Some mechanical and thermal properties of PECVD a-SixC1-x: H and a-SixN1-x: H films prepared by mixed frequency plasma processes
Abstract
The thermal coefficient of expansion (TCE) and biaxial elastic modulus (BEM) of a-SixC1-x: H and a-SixN1-x: H films prepared by plasma-enhanced chemical vapor deposition (PECVD) were studied over a wide range of composition. The films were prepared in a unique PECVD system that uses a controllable mixture of two frequencies (450 KHz and 13.56 MHz) to excite the plasma. The TCE and BEM were determined by neasuring the temperature dependence of the stress of identically deposited films on two substrates having different expansion coefficients.

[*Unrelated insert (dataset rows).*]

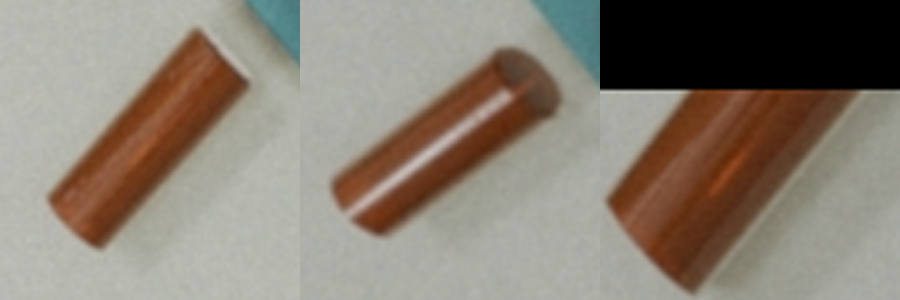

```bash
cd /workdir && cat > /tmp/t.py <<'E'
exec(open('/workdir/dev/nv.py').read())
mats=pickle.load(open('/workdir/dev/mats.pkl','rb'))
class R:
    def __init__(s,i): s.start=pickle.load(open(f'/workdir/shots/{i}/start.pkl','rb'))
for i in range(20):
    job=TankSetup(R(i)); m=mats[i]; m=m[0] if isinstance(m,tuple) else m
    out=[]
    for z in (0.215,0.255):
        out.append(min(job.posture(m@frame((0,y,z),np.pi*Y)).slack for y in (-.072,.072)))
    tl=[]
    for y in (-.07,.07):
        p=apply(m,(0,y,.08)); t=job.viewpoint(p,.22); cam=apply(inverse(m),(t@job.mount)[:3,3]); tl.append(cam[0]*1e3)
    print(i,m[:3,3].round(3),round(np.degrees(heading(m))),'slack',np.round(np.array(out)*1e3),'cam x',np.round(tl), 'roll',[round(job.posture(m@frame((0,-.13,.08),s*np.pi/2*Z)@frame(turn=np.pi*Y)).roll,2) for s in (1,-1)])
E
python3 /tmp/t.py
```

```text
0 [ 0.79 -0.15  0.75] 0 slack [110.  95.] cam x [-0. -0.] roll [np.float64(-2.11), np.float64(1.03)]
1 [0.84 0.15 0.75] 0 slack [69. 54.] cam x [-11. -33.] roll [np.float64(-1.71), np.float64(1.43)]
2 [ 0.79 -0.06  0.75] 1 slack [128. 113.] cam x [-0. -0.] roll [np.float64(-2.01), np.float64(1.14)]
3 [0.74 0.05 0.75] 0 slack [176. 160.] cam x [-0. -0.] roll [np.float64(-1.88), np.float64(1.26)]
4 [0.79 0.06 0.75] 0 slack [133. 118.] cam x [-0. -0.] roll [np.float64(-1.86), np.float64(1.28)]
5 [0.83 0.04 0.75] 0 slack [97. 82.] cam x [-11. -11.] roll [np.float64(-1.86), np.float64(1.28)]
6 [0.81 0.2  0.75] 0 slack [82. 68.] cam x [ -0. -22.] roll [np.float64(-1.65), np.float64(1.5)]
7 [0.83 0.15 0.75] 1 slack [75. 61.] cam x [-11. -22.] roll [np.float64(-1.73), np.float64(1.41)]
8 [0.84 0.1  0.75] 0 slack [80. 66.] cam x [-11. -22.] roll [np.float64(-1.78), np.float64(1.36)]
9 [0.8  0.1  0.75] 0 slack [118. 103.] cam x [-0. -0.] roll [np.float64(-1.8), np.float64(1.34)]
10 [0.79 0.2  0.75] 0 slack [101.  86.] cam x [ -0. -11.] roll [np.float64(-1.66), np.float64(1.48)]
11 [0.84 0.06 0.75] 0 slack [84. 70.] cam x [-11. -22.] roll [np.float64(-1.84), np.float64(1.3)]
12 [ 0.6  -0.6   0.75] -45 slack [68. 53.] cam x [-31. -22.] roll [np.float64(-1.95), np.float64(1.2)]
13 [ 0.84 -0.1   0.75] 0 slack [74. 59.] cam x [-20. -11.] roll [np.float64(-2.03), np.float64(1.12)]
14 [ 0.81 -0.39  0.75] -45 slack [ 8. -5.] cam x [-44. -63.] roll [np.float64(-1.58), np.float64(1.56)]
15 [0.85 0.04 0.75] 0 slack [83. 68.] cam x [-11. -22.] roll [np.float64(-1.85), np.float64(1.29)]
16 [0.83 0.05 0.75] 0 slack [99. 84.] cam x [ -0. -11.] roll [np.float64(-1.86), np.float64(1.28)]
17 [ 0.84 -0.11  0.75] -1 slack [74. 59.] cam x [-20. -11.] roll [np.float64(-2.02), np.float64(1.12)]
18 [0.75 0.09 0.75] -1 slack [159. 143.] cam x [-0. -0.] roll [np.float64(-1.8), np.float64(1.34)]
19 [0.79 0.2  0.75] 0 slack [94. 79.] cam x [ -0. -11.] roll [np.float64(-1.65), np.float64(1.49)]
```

The TCE data are well behaved and relatively straightforward to understand. Silicon-rich carbide films and nitride films with x near 0.5 had TCE values near those of crystalline Si and Si3N4 respectively. However, their moduli were much smaller than the bulk values. For x = 0.5, the carbide and nitride films had BEM values of about 125 GPa while the bulk values are 865 GPa and 482 GPa respectively. Effects of frequency mixing on the hardness of a series of carbide films were determined, using a nonoindenter system and films deposited with a fixed SiH4: CH4 flow rate ratio and temperature. Such effects were quite pronounced in that raising the high frequency component from 15% to 85% reduced the hardness from 28 to 12 GPa. These findings and an explanation for their origins will be discussed, together with a few technological examples showing the use of such films as passivants. For example, dual layers of a-SixC1-x: H/a-SixN1-x: H have been used to protect the resistor structure in thermal ink jet printheads and, as such, are subjected to intensive thermal stress cycles. Thus one can predict that some carbide layers (having certain values of TCE, BEM and thickness) will have an excessive stored energy and thus delaminate during device operation. In another example, such carbide films could be attractive for coating magnetic storage media and recording head structures. Carbide films can have hardnesses comparable with that of a-C: H films but could, in principle, be tailored to a specific slider surface to minimize wear. © 1994.